The scope of the analysis varies by energy source. Michigan’s electricity prices, supply and availability are largely determined by events in Michigan and the Midwest. Natural gas supplies and prices are closely tied to national trends. Petroleum product markets in Michigan are affected by international market conditions and events and regional refinery production. For the appraisal, recent historical balances between Michigan’s energy consumption and supply are analyzed, and consumption and supplies are projected. Actual and expected energy prices are reviewed to identify changes impacting consumer costs. Generally, the fall appraisal focuses on the winter heating season, and the summer appraisal focuses on summer energy use, including peak electricity supply and demand, and gasoline for the summer driving season.
This report is prepared by the Operations & Wholesale Markets Division with assistance from the Regulated Energy Division of the Michigan Public Service Commission (MPSC), Department of Licensing and Regulatory Affairs, State of Michigan.
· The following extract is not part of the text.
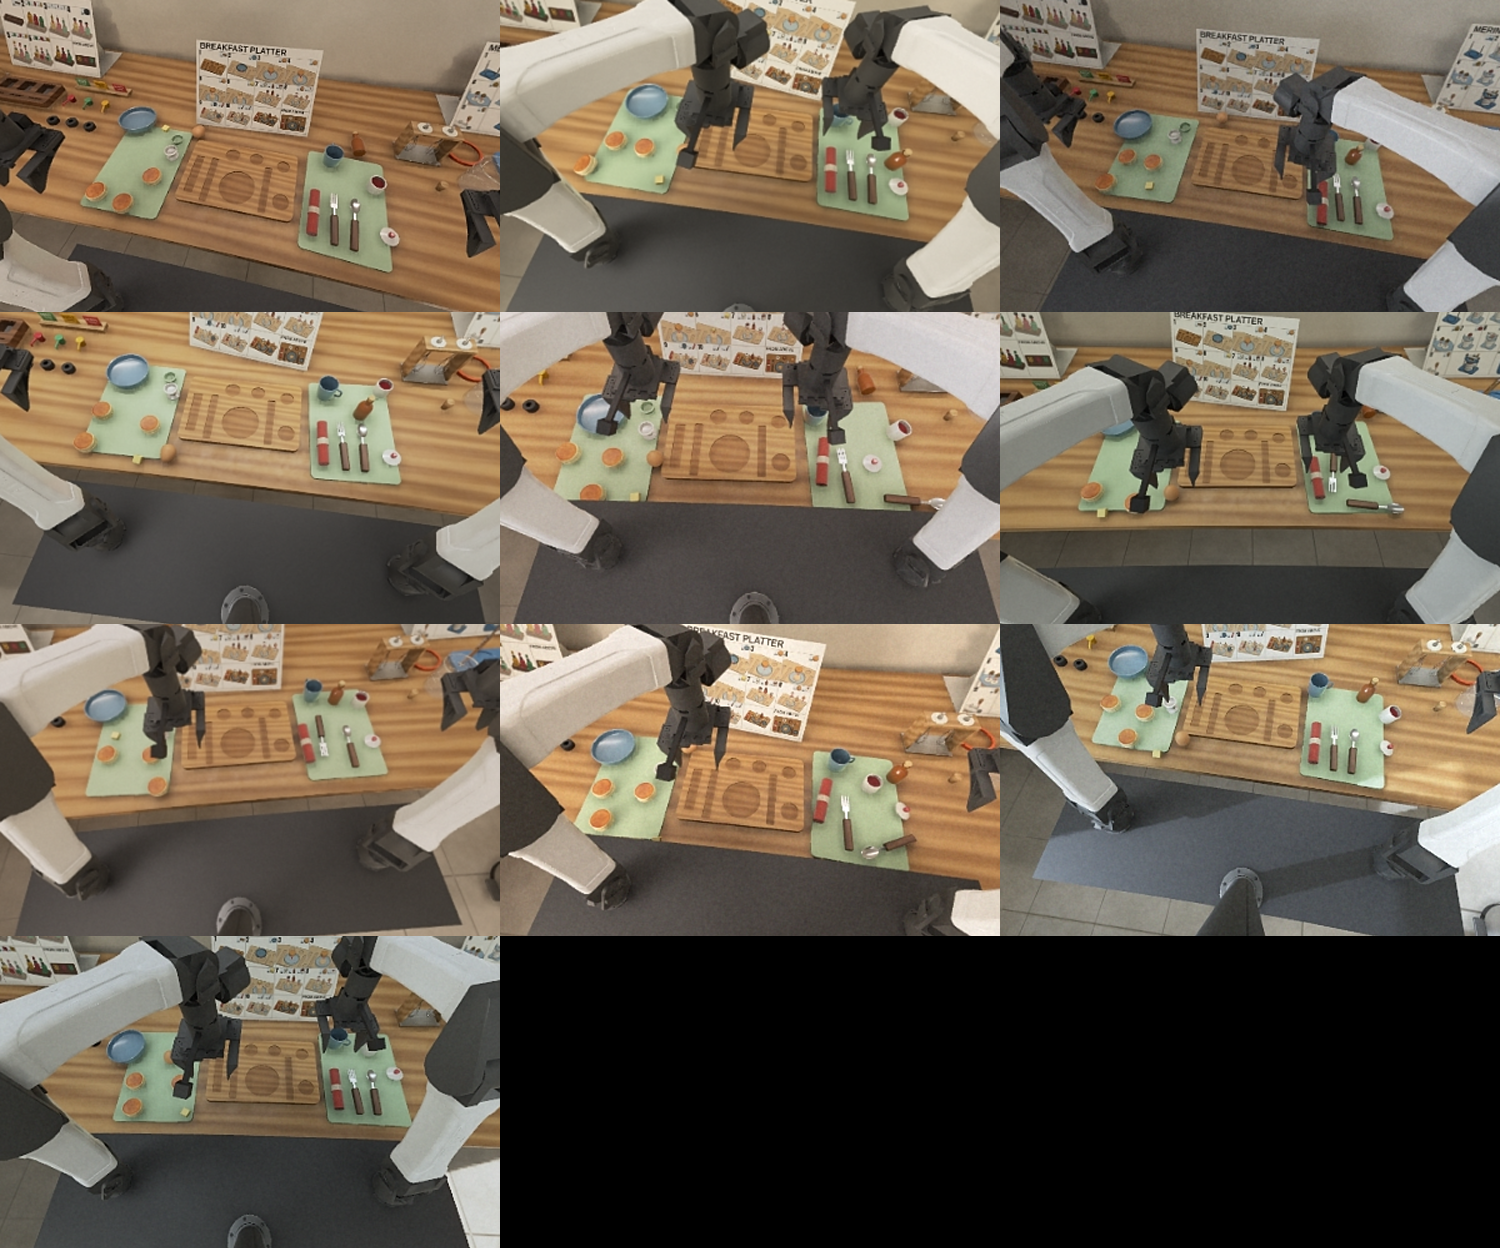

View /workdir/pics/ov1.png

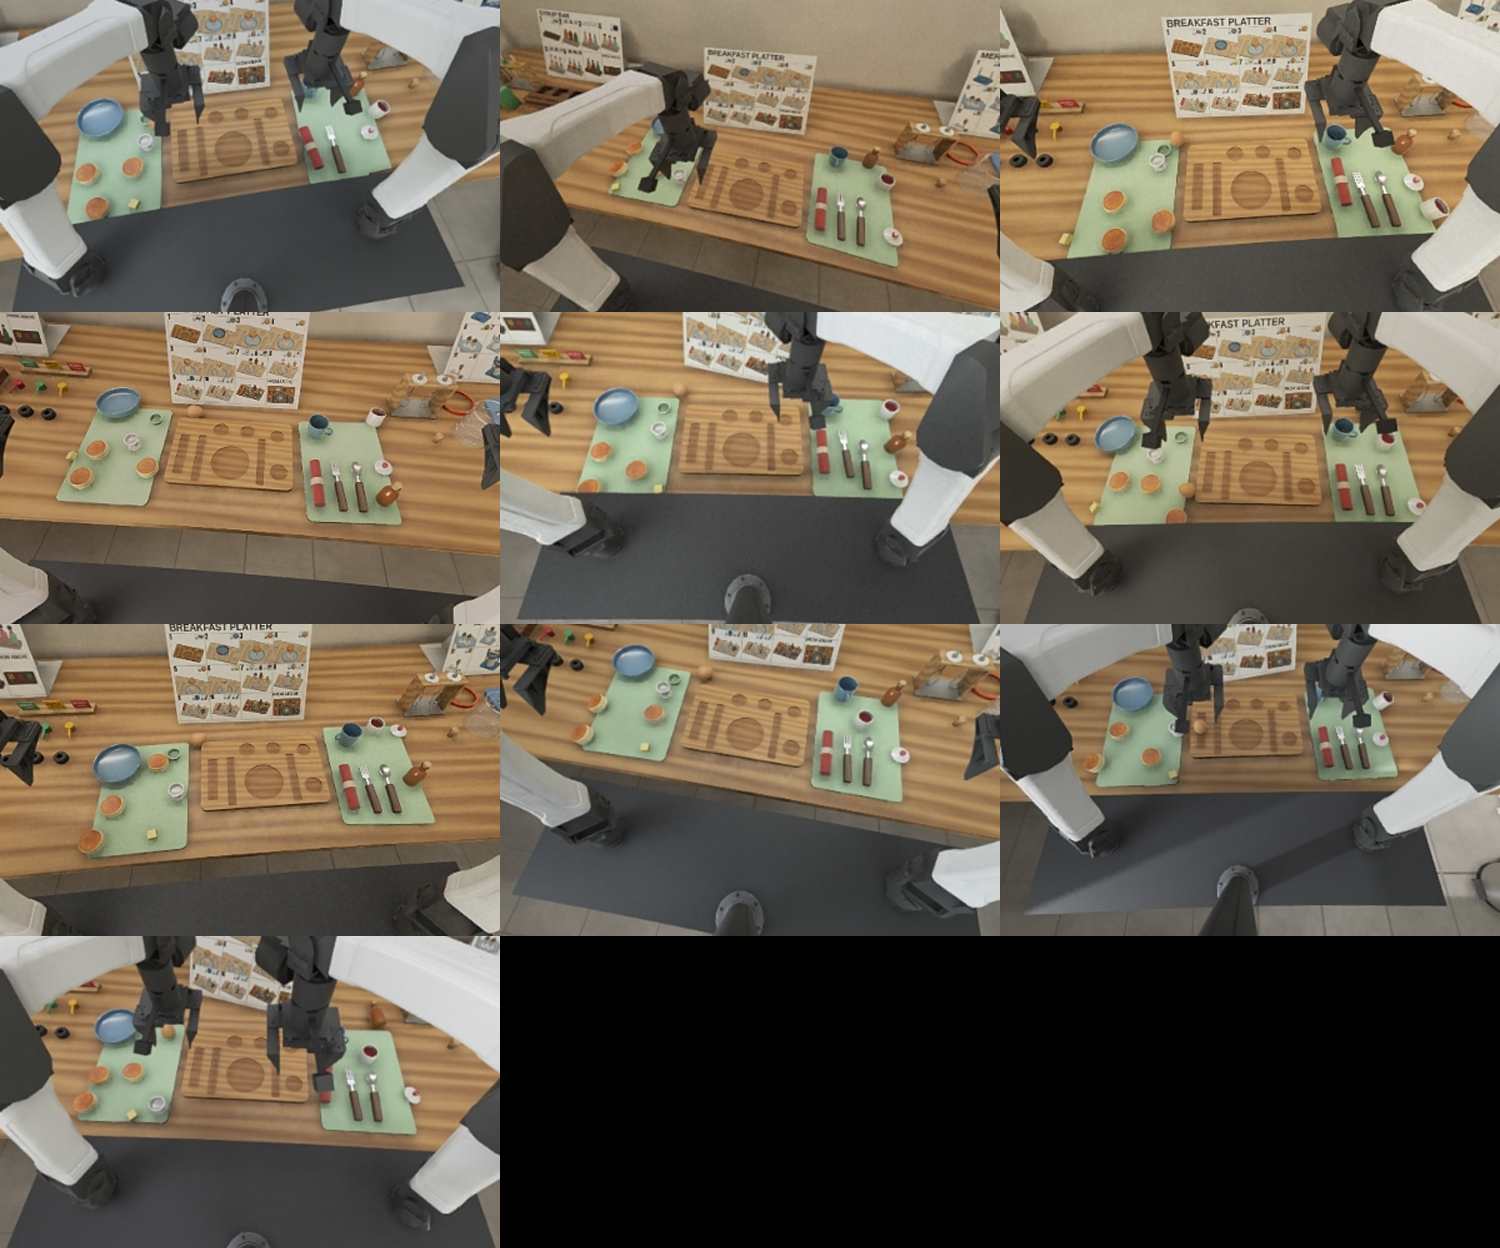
|Project Manager||Alex Morese|
|Electric||David Binkley||Raushawn Bodiford||Lisa Kindschy|
|Natural Gas||David Binkley||Cindy Creisher||Nora Quilico|
|Petroleum||David Binkley||Alex Morese|
|Database Development||David Binkley|
A major source of data and analysis used in this appraisal is from the federal Energy Information Administration (EIA) at http://www.eia.doe.gov. The EIA collects national, state and international data on energy usage, prices, supply, etc., and provides expert analysis on trends in energy.
The Energy Appraisal is available at: http://www.dleg.state.mi.us/mpsc/reports/energy/.
Comments or questions on this appraisal are welcomed and may be directed to Alex Morese, Michigan Public Service Commission, 4300 W. Saginaw Highway, PO Box 30221, Lansing, Michigan 48909, phone (517) 241‐0292, or email firstname.lastname@example.org.
|The Department of Licensing and Regulatory Affairs will not discriminate against any individual or group because of race, sex, religion, age, national origin, color, marital status, disability, or political belief. If you need assistance with reading, writing, hearing, etc., under the Americans with Disabilities Act, you may make your needs known to this agency.|
The demand for energy in Michigan is projected to be relatively flat overall when compared to previous years, but with modest year‐over‐year changes due to a number of economic and weather related factors. An increase in industrial production is primarily responsible for demand growth in both distillate fuels and electricity. In contrast, natural gas use is expected to decrease as the assumption of a return to normal weather will result in less use in the electric power sector over the summer months. Gasoline consumption is also expected to decline as increased vehicle fuel efficiency and sustained high gasoline prices place downward pressure on demand.
Assuming normal summer temperatures, Michigan’s total electric sales are projected to remain relatively flat with only a slight increase of 0.2 percent in 2013. Increases are expected primarily in the industrial sector as a result of steady growth in manufacturing. Overall consumption is expected to be counterbalanced, however, by slight decreases in commercial sector use. Given the anticipated demand and reserved margins within the MISO and PJM footprints, there should be an adequate supply of electricity over the summer.
Despite colder winter weather for 2013 compared to 2012, total annual natural gas sales in Michigan for 2013 are projected to be 731.7 billion cubic feet (Bcf), a 5 percent decrease from 2012 sales. This decline is based on an expected reduction in the use of natural gas for electricity production in 2013, due to higher natural gas prices and an assumed return to normal summer weather. In contrast, demand among the residential, commercial and industrial sectors are all expected to see modest increases this year, but will not be enough to overcome the decrease in the generation market assuming normal summer weather.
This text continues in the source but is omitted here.